The Army Corps of Engineers said it will convert a Chicago convention center to treat 3,000 coronavirus patients.

The head of the Army Corps of Engineers said Friday that the military is working to convert the Chicago McCormick Place convention center into a hospital capable of treating some 3,000 coronavirus patients.

“What we’re doing in McCormick—we basically got turned on by FEMA to do a $75 million build,” Lt. Gen. Todd Semonite told reporters at the Pentagon Friday.

“Our goal is to have that one done somewhere around the 24th April,” he said, adding that the new hospital will be treating some 3,000 patients and that those patients will all be coronavirus related.

“All Covid...I did not think we could meet the Covid standard in a big building but my engineers are telling we think we’ve got the capability to do that,” Semonite said.

The Army Corps of Engineers will not be treating coronavirus patients at the Javits center in New York

4:03 p.m. ET, March 27, 2020

Disneyland and Walt Disney World will remain closed "until further notice"

From CNN's Richard Davis

David McNew/AFP/Getty Images
David McNew/AFP/Getty Images

Disneyland in California and Walt Disney World in Florida will remain closed until further notice, according to a statement from The Walt Disney Company. 

Disney previously announced theme park closures through the end of March.

On Friday, the company also announced that it would extend paying hourly parks and resorts cast members through April 18. 
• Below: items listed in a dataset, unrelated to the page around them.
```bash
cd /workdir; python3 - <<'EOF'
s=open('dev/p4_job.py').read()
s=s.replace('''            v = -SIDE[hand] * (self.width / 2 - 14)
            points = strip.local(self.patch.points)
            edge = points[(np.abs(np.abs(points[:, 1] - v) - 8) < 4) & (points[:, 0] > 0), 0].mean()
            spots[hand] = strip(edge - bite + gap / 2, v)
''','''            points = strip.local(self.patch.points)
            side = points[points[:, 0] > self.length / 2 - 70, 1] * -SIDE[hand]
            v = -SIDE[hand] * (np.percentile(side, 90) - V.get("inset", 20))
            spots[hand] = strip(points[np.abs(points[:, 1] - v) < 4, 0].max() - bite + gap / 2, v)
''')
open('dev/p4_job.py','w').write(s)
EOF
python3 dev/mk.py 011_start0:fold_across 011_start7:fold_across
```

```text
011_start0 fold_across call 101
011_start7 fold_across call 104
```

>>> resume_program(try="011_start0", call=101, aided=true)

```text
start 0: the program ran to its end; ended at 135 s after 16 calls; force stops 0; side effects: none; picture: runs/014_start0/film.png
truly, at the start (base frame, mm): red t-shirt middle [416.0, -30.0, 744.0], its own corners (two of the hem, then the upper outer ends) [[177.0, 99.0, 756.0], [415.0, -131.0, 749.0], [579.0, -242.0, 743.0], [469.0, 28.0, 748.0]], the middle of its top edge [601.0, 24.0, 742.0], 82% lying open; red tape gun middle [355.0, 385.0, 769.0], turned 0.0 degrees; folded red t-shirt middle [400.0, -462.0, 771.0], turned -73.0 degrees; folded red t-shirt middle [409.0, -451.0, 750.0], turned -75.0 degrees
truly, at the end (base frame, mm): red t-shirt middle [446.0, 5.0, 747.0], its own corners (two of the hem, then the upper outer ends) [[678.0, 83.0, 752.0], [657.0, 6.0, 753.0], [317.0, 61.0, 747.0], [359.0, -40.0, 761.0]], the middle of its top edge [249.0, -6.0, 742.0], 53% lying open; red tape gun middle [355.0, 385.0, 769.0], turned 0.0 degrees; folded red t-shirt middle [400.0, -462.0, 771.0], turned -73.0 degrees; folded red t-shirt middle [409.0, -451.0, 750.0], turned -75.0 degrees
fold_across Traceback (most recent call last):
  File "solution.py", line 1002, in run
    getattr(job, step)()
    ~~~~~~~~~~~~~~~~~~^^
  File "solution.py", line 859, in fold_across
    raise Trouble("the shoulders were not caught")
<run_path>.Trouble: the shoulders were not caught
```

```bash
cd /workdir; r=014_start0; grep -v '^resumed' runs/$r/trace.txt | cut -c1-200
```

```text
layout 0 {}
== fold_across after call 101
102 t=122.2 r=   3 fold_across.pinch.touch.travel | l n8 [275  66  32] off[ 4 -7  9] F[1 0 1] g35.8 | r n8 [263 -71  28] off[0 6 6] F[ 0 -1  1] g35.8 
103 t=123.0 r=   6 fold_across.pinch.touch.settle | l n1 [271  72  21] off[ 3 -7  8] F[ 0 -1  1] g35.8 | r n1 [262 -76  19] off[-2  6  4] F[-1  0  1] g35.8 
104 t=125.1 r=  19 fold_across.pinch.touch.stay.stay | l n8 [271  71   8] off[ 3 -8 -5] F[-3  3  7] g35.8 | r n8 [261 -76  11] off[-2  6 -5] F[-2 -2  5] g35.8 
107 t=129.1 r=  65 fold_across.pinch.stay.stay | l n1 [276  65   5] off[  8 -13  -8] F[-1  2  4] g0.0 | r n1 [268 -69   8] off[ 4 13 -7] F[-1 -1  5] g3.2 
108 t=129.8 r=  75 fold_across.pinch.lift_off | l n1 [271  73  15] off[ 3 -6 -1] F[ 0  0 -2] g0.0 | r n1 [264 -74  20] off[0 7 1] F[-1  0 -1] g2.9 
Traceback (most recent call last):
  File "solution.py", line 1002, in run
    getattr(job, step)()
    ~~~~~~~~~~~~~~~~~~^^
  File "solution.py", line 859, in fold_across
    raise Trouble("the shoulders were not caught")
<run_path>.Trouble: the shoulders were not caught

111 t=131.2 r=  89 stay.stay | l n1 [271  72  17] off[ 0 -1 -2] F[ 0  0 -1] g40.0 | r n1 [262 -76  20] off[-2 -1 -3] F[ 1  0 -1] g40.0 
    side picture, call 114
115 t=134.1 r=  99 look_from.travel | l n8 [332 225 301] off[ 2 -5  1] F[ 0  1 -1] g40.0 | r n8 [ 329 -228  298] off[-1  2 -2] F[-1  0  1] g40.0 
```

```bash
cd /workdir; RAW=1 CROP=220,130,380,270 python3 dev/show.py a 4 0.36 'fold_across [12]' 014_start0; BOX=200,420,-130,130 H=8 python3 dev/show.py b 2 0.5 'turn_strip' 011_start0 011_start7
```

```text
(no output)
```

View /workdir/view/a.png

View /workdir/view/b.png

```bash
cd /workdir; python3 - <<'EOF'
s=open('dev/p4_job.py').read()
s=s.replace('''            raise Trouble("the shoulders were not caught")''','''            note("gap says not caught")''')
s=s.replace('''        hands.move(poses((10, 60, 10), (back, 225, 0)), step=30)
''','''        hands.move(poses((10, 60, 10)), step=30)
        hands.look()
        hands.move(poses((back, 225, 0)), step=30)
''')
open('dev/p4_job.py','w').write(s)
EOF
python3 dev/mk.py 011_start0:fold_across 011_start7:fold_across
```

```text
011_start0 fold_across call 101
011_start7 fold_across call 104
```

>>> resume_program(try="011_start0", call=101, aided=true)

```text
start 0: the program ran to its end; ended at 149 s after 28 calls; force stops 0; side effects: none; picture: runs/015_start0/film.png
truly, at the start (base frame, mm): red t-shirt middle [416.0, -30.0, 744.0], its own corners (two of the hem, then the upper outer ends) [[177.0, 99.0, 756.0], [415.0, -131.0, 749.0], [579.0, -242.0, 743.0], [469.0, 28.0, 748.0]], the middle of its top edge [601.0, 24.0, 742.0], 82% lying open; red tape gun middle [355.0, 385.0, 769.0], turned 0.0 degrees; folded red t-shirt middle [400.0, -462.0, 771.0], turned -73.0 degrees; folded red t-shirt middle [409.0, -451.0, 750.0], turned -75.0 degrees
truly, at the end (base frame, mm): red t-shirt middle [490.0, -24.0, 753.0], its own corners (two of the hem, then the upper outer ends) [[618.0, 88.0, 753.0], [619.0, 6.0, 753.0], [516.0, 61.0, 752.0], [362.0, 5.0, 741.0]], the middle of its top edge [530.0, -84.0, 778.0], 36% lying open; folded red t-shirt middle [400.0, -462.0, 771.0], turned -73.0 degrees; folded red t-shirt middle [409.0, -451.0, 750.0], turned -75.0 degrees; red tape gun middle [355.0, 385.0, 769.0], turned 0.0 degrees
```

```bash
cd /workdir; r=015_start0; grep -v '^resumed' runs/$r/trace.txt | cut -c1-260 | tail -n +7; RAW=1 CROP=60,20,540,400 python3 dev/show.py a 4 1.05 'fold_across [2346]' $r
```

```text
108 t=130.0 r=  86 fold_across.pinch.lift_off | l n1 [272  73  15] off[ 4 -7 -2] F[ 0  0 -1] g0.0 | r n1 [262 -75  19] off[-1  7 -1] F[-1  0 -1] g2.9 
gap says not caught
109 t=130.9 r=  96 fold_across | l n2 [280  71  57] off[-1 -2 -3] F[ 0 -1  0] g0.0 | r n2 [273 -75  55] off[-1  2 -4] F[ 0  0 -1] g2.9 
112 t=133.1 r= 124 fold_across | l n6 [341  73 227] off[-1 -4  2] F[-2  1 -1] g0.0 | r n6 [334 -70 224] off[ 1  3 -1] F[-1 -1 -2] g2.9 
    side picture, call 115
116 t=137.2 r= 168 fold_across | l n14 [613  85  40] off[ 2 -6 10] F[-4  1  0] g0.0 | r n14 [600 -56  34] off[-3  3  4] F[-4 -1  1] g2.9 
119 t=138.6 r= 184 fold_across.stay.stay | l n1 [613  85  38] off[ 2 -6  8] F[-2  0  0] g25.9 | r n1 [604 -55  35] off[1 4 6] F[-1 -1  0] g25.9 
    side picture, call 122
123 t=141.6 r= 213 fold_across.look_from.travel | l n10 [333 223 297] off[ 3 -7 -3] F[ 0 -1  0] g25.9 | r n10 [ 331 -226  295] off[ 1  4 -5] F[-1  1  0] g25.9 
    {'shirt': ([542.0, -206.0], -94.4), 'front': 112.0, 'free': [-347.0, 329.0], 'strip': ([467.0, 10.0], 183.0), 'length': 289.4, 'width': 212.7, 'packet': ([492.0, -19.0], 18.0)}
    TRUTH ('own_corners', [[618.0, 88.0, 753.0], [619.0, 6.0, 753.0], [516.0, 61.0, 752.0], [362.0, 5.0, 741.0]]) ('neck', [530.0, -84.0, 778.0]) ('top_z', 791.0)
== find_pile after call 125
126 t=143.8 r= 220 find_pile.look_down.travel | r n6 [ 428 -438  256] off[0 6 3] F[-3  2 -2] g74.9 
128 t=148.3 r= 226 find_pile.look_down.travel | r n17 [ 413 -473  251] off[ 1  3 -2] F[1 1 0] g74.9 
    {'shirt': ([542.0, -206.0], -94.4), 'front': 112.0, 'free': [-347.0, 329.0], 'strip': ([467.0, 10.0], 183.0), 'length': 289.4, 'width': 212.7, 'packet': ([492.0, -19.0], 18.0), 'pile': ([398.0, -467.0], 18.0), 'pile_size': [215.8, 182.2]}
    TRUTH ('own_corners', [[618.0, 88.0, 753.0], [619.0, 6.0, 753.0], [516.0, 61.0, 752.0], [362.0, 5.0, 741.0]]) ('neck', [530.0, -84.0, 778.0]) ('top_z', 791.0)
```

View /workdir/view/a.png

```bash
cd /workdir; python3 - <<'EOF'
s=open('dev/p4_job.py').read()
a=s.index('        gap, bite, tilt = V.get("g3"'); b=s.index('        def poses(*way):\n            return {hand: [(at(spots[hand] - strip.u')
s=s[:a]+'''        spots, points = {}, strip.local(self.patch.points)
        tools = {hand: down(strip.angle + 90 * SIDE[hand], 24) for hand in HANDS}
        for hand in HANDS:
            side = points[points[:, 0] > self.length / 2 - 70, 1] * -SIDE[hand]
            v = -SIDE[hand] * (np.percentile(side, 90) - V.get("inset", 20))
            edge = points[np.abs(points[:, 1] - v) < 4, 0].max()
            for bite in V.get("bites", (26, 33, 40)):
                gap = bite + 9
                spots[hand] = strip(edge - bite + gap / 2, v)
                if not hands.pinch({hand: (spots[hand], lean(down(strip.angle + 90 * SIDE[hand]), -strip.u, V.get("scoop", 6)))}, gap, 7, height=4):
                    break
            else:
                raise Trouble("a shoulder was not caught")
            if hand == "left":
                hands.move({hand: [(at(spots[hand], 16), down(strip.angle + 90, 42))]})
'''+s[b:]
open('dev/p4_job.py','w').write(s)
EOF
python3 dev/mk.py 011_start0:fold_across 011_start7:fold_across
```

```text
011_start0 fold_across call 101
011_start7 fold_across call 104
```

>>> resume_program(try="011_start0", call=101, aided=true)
“The safety and well-being of our guests and employees remains The Walt Disney Company’s top priority,” the company said
4:05 p.m. ET, March 27, 2020

Coronavirus cases triple in Los Angeles in past 6 days

From CNN's Cheri Mossburg

Damian Dovarganes/AP
Damian Dovarganes/AP

Coronavirus cases in Los Angeles have more than tripled in the past six days, going from 409 at the beginning of the week to 1,465 on Friday.

Speaking at a news conference Friday, Health Director Barbara Ferrer noted that limited testing has been done so far in Los Angeles.

She said that she expects to see cases double every four days for the next two to three weeks.